FHSS Changes to Help First Home Buyers Get On the Property Ladder

In keeping with announcements made during the 2021-2022 Federal Budget, the government has announced that it will increase the maximum releasable amount that contributors can draw upon in making their first home purchase. This is after the proposed changes received Royal Assent on 22 February 2022.

The First Home Super Saver Scheme (FHSS), was set up in 2017 as a way to help first time home buyers save towards a home deposit faster through their superannuation. These voluntary contributions would be subject to the concessional tax treatment of superannuation. This currently means that they will have a lower tax of just 15% applied.

This option is more beneficial compared to the alternative of a savings account, whose contributions would come from monies already deducted income tax. And once the funds are in the savings account, would also be subject to capital gains tax for as long as they sit in the account.

A major change to the FHSS is the increase in the maximum releasable amount to $50,000 from July 2022, up from just $30,000 currently. This amount can be taken from eligible contributions made from when the scheme started in 2017. Housing experts like Arjun Paliwal of InvestorKit note that while this will boost deposits for first home buyers and the demand side of the housing market equation, longer-term priority to supporting the entry of first home buyers and reducing rents was needed.

In a bid to further aid young families looking to get on the property ladder, the government will also be reducing the eligible age at which seniors looking to downsize can opt to put the proceeds from selling their property towards their superannuation.

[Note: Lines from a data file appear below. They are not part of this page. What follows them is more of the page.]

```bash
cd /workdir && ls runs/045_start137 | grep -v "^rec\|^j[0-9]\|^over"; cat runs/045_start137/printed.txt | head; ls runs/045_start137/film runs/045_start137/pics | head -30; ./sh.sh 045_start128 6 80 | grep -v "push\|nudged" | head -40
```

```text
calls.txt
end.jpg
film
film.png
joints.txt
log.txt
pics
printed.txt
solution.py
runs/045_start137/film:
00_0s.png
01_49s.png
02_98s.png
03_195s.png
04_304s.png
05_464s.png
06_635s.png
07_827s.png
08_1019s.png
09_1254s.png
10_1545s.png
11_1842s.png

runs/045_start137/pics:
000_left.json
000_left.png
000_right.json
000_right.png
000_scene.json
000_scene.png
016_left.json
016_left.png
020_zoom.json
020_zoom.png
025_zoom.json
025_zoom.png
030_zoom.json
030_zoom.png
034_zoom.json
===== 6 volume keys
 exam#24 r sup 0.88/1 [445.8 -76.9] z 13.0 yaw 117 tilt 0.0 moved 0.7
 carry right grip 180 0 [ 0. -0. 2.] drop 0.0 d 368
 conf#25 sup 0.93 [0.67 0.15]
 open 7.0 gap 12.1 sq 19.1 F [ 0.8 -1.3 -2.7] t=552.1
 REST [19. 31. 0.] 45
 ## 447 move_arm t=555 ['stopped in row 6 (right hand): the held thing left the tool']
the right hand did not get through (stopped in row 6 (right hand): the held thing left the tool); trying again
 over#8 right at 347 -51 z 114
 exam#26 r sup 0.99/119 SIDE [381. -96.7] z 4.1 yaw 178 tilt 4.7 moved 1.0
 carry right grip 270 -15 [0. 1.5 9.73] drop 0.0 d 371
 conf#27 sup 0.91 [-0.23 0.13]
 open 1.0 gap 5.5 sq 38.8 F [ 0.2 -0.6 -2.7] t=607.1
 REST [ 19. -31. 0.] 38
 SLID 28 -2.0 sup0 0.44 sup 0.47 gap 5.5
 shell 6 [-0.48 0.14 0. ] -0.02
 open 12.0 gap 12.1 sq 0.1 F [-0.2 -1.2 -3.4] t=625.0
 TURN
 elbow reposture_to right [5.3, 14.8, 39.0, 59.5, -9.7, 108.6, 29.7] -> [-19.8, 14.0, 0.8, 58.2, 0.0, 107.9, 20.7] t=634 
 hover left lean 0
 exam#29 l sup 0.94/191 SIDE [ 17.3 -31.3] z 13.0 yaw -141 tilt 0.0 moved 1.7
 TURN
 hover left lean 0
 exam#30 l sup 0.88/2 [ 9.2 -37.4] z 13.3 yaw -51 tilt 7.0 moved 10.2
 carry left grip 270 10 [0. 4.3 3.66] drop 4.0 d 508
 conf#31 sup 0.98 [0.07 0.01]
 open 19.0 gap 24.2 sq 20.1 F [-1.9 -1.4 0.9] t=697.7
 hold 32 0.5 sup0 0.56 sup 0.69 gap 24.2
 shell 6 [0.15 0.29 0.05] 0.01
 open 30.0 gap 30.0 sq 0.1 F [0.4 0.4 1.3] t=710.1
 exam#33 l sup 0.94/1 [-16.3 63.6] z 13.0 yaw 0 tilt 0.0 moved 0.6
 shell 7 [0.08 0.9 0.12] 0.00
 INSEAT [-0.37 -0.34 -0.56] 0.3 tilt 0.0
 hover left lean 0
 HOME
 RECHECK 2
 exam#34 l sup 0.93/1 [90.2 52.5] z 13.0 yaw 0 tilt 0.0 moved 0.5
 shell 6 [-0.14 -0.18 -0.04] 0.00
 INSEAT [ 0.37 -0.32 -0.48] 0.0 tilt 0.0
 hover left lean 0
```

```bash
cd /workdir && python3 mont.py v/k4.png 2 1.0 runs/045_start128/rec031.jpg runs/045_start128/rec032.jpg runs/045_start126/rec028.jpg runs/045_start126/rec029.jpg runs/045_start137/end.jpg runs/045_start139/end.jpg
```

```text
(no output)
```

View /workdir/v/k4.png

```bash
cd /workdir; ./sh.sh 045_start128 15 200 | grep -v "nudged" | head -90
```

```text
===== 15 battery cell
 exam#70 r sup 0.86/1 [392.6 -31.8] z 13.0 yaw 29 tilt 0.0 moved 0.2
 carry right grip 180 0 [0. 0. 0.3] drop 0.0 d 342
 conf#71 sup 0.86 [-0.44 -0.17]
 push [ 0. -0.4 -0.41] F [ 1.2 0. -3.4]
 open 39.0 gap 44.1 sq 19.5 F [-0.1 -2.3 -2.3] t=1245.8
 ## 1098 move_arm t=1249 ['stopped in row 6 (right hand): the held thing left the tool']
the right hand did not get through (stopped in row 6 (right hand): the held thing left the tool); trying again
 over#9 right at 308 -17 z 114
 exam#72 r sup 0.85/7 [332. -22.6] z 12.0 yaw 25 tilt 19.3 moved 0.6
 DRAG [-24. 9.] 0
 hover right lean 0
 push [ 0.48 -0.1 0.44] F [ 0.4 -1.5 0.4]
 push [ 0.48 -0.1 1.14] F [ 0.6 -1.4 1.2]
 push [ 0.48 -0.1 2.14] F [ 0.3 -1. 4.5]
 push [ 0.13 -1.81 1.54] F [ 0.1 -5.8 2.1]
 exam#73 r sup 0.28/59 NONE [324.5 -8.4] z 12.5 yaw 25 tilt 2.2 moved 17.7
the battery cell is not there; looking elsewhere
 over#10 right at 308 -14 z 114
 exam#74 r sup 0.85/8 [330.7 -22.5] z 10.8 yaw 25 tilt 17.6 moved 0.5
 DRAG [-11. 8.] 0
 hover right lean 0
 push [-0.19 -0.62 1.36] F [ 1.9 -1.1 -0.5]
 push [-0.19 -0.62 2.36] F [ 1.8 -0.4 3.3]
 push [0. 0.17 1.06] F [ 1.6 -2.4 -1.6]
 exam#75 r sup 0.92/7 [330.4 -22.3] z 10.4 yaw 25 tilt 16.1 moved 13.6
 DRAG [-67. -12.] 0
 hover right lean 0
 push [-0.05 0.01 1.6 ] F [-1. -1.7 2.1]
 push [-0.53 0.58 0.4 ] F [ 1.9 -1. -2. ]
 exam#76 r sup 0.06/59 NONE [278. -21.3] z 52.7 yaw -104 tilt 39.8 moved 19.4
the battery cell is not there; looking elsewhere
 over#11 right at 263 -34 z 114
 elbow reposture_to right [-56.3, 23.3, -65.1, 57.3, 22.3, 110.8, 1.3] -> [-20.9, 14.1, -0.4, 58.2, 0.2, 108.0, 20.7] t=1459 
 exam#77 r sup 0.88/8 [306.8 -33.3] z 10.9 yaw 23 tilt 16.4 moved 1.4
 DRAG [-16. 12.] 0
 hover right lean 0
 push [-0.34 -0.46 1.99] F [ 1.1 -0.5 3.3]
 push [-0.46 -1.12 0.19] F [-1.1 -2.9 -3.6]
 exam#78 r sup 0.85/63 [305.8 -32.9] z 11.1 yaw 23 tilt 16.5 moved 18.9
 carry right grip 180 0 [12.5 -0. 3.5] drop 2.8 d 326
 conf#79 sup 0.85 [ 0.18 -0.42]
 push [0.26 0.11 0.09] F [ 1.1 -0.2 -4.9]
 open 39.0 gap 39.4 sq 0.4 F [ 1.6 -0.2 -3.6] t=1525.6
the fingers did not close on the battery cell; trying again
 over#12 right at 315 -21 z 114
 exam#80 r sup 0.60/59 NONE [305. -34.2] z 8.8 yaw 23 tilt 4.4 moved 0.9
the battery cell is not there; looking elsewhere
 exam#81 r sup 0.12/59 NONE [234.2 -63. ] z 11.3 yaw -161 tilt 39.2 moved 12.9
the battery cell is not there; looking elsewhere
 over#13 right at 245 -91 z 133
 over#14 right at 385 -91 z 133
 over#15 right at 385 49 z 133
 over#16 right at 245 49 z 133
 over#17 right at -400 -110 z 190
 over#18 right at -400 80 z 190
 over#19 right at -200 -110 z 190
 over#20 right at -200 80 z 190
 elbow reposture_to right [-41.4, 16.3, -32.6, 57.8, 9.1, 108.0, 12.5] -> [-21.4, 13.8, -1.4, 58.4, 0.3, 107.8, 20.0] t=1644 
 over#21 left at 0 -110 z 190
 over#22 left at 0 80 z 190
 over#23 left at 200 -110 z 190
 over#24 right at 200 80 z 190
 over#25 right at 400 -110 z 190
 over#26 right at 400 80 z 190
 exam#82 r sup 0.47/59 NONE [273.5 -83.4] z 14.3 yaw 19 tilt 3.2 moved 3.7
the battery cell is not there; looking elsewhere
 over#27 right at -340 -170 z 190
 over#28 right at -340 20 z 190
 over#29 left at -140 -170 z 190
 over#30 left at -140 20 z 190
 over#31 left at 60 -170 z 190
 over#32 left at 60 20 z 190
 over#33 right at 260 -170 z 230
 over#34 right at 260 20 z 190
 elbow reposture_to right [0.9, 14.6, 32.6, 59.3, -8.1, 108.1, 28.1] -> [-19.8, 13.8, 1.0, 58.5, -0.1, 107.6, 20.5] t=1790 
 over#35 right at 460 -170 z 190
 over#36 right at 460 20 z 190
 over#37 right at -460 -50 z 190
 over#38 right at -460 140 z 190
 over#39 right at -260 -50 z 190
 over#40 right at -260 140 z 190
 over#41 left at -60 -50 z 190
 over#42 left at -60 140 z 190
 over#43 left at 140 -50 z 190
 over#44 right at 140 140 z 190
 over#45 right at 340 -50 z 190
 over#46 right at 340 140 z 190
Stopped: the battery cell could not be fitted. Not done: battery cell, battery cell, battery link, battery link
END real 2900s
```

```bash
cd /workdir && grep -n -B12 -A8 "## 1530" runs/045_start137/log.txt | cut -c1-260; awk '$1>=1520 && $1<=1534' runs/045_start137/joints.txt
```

The eligible age has been reduced from 65 years to 60 years.

This change is expected to boost the stock of larger properties better able to accommodate growing families. the government hopes more seniors in this age range will be encouraged to downsize, allowing younger families to buy these larger homes.

Changes have also been made to increase the powers of the Commissioner of Taxation in making decisions on FHSS requests. The Commissioner will also be empowered to return released funds to super if the amount has yet to be released to the individual. The returned monies are however to be considered as non-assessable and non-exempt income that does not count towards the individual’s contribution caps.

Contributors towards FHSS will also be allowed more freedom in withdrawing or amending their requests before the FHSS amount has actually been received. If they decide to withdraw their request, they will still be permitted to reapply for this release at a later date.